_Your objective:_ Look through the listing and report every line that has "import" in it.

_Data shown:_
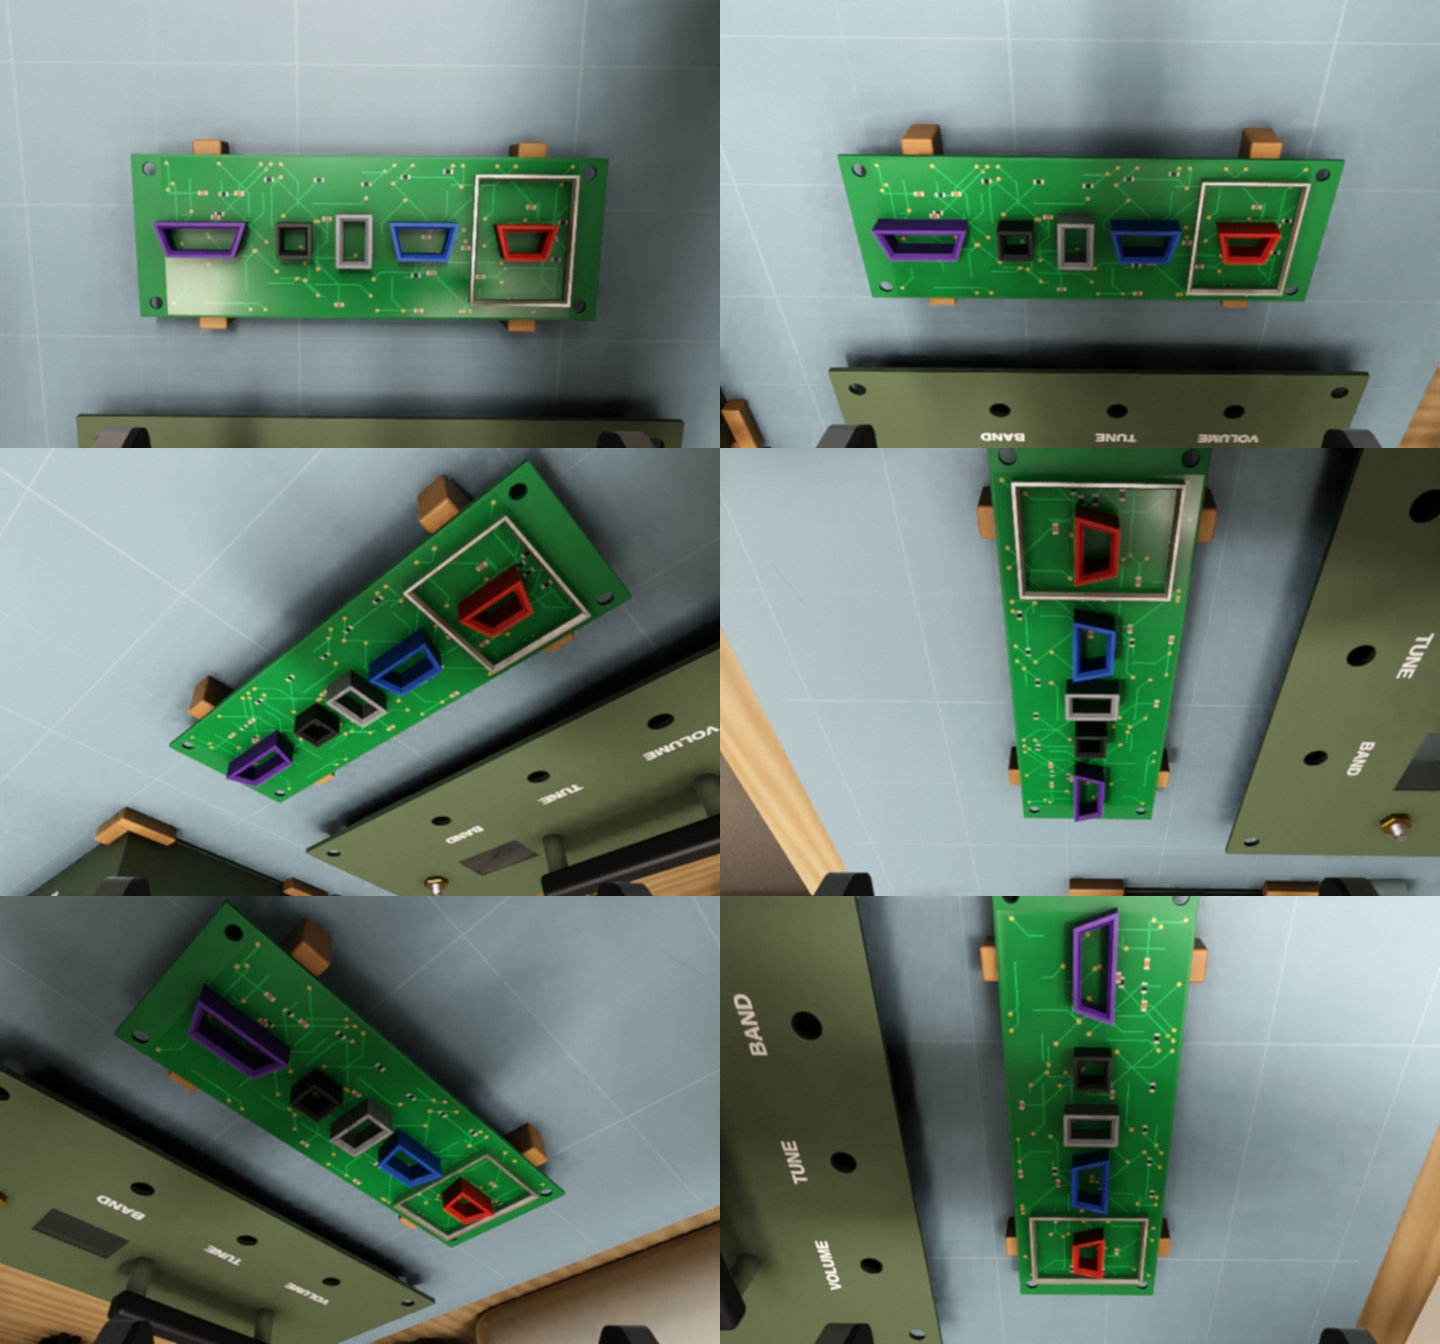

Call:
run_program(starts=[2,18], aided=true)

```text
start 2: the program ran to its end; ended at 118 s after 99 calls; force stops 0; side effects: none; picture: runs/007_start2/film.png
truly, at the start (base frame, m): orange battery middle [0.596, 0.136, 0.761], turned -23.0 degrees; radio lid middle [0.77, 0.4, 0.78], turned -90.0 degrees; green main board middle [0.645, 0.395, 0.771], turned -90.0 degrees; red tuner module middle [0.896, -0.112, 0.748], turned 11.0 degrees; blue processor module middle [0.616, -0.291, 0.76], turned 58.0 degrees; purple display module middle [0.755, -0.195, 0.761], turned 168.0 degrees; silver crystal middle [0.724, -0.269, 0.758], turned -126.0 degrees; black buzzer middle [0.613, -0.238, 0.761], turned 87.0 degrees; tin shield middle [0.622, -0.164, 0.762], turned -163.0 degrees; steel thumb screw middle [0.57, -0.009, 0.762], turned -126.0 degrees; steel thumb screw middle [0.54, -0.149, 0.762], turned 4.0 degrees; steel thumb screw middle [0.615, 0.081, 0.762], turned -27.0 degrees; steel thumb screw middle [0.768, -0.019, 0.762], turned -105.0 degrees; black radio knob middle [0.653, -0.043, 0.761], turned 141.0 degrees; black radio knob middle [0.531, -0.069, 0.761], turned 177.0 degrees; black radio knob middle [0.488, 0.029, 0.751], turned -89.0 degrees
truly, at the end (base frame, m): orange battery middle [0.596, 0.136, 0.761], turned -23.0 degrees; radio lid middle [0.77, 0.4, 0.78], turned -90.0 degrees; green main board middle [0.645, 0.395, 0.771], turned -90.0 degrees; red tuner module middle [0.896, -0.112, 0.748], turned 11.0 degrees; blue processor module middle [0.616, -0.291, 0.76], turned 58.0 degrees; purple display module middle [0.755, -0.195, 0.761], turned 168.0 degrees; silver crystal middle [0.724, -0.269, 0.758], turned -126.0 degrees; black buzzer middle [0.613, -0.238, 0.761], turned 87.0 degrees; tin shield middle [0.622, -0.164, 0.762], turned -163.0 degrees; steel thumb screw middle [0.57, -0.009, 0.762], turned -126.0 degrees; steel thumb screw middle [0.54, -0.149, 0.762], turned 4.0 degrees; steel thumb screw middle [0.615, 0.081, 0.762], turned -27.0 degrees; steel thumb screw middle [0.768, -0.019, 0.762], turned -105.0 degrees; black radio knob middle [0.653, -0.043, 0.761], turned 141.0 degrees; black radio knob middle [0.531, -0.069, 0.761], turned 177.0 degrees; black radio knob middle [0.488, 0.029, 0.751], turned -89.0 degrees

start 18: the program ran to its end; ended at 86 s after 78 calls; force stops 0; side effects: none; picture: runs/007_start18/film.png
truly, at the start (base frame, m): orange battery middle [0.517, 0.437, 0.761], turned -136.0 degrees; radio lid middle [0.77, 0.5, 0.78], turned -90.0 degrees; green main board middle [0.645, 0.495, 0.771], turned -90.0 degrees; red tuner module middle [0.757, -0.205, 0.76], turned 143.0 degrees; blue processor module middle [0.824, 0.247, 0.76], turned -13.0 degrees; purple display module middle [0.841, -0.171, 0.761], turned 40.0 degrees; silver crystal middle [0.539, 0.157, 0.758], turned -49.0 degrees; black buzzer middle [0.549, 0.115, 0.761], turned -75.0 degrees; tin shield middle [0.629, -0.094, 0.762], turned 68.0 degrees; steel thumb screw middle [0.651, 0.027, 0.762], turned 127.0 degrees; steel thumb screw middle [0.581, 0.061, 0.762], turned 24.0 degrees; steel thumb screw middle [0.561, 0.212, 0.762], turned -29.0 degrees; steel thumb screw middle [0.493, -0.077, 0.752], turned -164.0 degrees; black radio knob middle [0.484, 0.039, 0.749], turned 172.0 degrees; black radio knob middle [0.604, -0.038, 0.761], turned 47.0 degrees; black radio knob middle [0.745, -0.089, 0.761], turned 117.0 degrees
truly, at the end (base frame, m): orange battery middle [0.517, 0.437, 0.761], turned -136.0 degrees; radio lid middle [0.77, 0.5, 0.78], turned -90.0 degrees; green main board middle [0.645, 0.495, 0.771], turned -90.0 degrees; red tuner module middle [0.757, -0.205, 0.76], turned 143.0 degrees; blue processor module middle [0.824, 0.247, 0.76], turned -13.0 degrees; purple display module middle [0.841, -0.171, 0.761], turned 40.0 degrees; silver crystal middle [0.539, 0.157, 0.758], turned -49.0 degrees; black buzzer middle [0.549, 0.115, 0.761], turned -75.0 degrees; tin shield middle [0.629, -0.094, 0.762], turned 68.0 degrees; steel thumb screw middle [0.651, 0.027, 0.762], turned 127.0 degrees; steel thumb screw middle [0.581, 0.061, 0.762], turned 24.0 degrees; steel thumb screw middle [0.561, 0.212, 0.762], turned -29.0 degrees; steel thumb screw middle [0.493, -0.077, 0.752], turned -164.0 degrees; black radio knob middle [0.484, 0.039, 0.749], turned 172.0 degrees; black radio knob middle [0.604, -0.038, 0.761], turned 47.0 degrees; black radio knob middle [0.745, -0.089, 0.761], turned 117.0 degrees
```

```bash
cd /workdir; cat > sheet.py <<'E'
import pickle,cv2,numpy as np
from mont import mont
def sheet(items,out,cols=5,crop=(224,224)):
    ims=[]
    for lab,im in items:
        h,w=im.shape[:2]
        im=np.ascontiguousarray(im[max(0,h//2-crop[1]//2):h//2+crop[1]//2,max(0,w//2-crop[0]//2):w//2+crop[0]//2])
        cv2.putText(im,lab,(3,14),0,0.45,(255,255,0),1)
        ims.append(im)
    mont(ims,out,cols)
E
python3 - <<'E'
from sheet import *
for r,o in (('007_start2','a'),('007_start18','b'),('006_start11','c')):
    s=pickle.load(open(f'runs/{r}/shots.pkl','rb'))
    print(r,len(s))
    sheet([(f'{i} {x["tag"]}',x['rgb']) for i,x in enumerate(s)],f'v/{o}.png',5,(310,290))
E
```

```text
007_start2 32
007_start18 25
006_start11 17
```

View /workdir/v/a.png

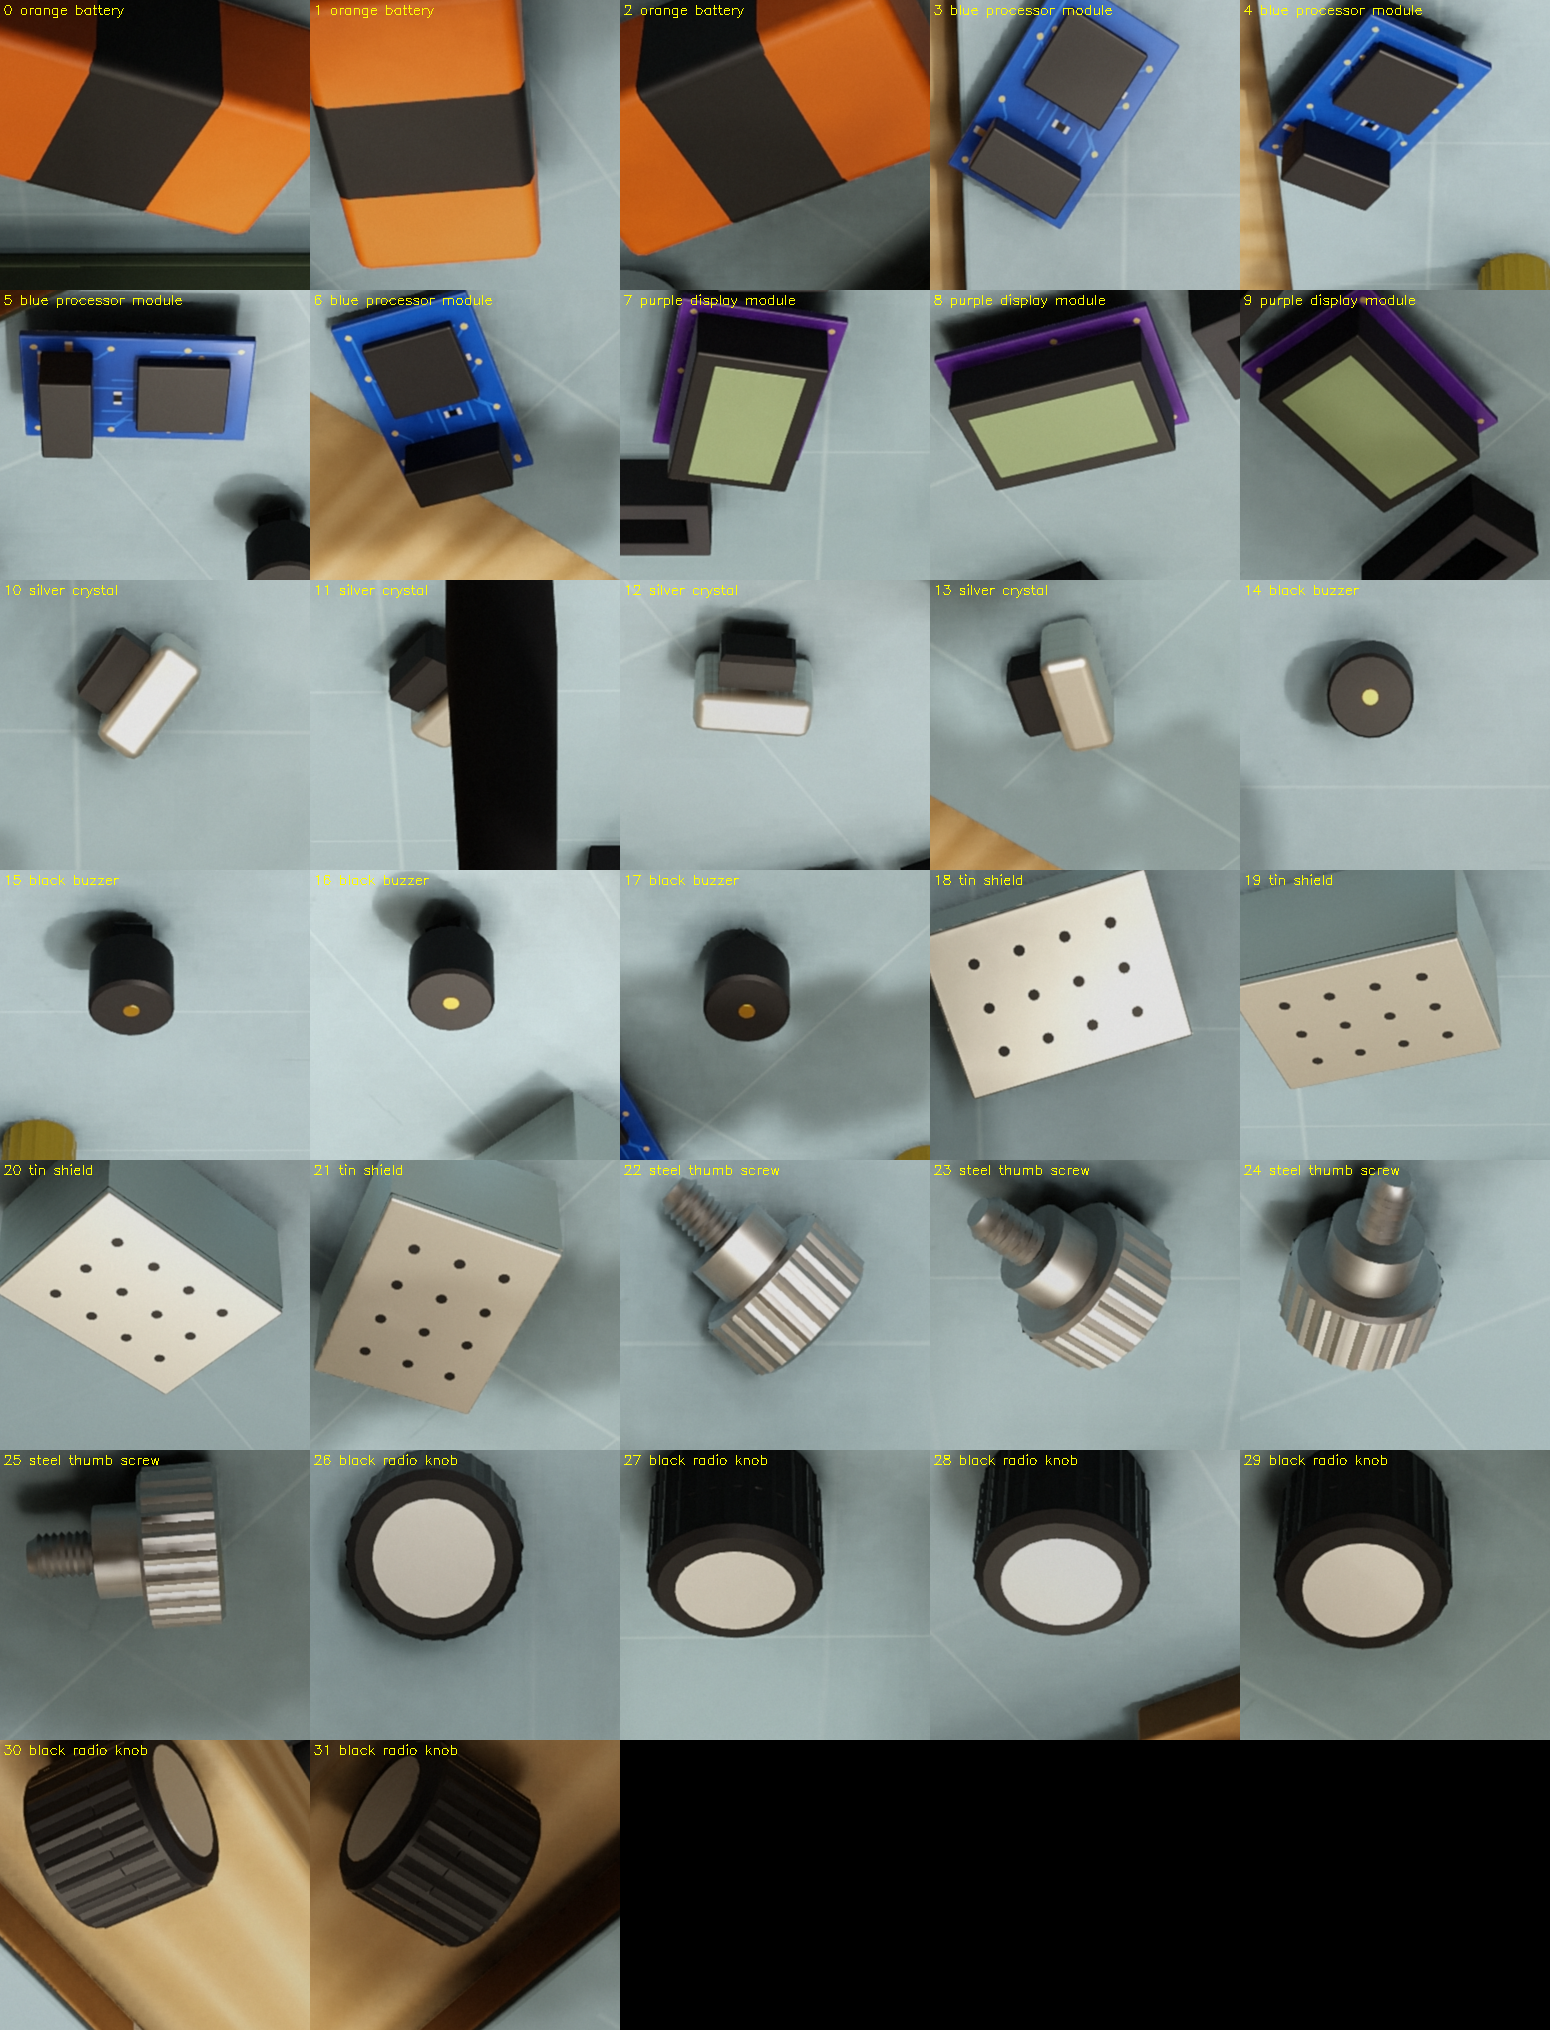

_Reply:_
import pickle,cv2,numpy as np
from mont import mont
from sheet import *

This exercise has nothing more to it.